## Euclid, Elements of Geometry, Book I, Proposition 40 (Edited by Dionysius Lardner, 1855)

Proposition XL. Theorem.
[Euclid, ed. Lardner, 1855, on Google Books]

 (173) Equal triangles (B A C and E D F) on equal bases and on the same side, are between the same parallels.

For if the right line A D which joins the vertices of the two triangles be not parallel to B F, draw through the point A the right line A G parallel to B F, cutting a side D E of the triangle E D F, or the side produced in a point G different from the vertex, and join F G.

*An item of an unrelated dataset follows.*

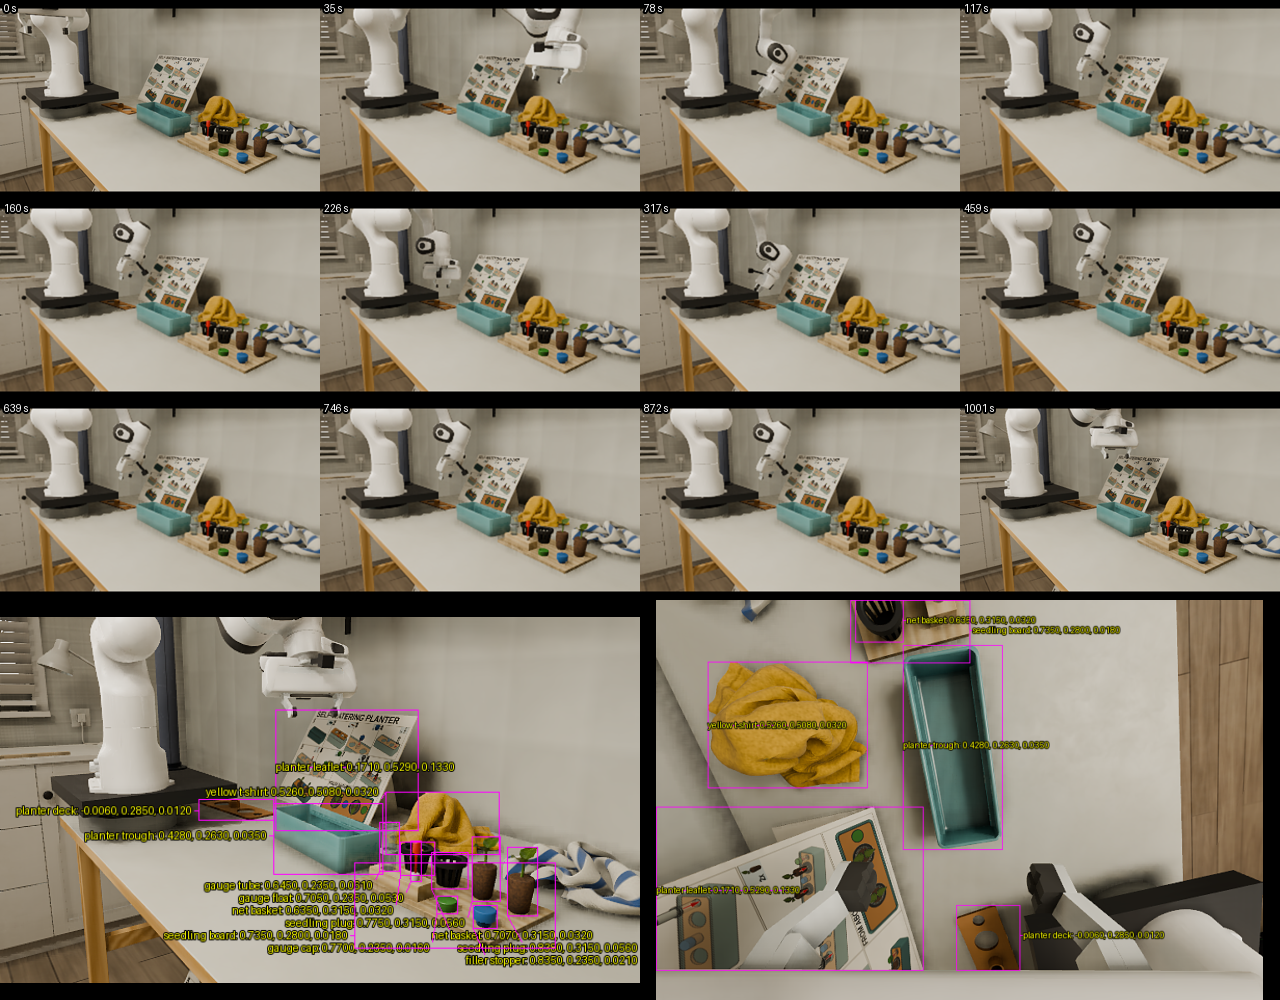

Because the right line A G is parallel to B F, and B C and E F are equal, the triangle G E F is equal to B A C (XXXVIII); but E D F is also equal to B A C (hyp.), therefore E G F and E D F are equal; a part equal to the whole, which is absurd. Therefore A G is not parallel to B F, and in the same manner it can be demonstrated, that no other line except A D is parallel to B F, therefore A D is parallel to B F.

From this and the preceding propositions may be deduced the following corollaries.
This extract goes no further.